- The Washington Times - Friday, December 5, 2003

YESSENTUKI, Russia — A shrapnel-filled bomb believed to have been strapped to a suicide attacker ripped apart a commuter train yesterday near Chechnya, killing 42 persons in what Russia’s president called an attempt to disrupt this weekend’s parliamentary elections.

The blast near this city in southern Russia was the latest in a series of suicide bombings and other attacks that have killed about 250 people in and around the rebellious region of Chechnya and in Moscow in the past year.

The remains of the suspected bomber were found with grenades still attached to his legs, Federal Security Service chief Nikolai Patrushev said. Three women also were involved in the attack — two jumped from the train just before the blast, and one was gravely injured and unlikely to survive, he said.

Authorities suspect other accomplices may have been watching from cars near the site of the blast, which threw passengers from the train and sent its second car crashing onto its side, trapping victims beneath the buckled wreckage.

The explosion tore through the train around 8 a.m., a rush-hour attack that seemed calculated to kill and injure as many people as possible.

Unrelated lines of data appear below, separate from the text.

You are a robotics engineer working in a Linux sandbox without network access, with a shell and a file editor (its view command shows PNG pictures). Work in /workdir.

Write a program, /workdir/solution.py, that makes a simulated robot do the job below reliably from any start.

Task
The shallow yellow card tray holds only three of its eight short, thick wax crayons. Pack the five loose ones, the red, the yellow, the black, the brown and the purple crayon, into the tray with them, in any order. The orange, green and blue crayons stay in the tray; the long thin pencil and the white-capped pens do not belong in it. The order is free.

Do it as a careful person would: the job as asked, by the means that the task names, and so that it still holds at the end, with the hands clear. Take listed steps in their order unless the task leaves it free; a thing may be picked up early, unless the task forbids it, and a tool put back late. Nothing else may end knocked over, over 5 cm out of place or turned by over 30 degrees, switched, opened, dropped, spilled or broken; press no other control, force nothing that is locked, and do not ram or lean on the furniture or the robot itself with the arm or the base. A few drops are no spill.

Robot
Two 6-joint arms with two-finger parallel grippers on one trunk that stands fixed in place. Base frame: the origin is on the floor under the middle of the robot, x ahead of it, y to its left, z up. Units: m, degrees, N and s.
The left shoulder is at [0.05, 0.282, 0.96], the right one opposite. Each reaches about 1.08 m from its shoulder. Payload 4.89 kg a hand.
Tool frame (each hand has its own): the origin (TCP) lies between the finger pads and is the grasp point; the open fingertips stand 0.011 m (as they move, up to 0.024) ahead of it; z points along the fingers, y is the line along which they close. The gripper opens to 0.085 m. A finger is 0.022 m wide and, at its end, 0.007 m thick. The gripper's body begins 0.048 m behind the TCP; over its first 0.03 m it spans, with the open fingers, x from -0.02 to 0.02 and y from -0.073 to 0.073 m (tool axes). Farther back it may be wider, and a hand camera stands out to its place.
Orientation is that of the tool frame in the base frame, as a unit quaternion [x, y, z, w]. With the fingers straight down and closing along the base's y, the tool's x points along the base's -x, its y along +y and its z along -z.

The train was about 500 yards from the station at Yessentuki, 750 miles south of Moscow, and officials said many passengers were students from local schools and universities.

Rescue workers pulled bodies from the twisted debris hours after the explosion. Lt. Col. Andrei Somishechenko of the Emergency Situations Ministry said 42 persons were killed, and nearly 200 injured.

The Federal Security Service said that unexploded grenades and remnants of a bag believed to have held the bomb also were found. The bomb was filled with shrapnel, prosecutors told the Russian news media.

Southern Russia’s chief prosecutor, Sergei Fridinsky, said the explosives were similar to those found in belts worn by suicide bombers in some earlier attacks, most of which were blamed on Chechen rebels.

“We will find those who did it,” said Interior Minister Boris Gryzlov, calling the attackers “beasts” as his voice trembled in televised comments. “The earth will burn under their feet.”

President Vladimir Putin called the attack “an attempt to destabilize the situation in the country on the eve of parliamentary elections” tomorrow.

Mr. Putin equated the blast with the “international terrorism” that he said “has challenged many countries and continues to represent a serious threat for our country.”

“It is a ruthless, serious, treacherous enemy,” he said. Without identifying those he believed responsible, he said he was “sure they won’t succeed.”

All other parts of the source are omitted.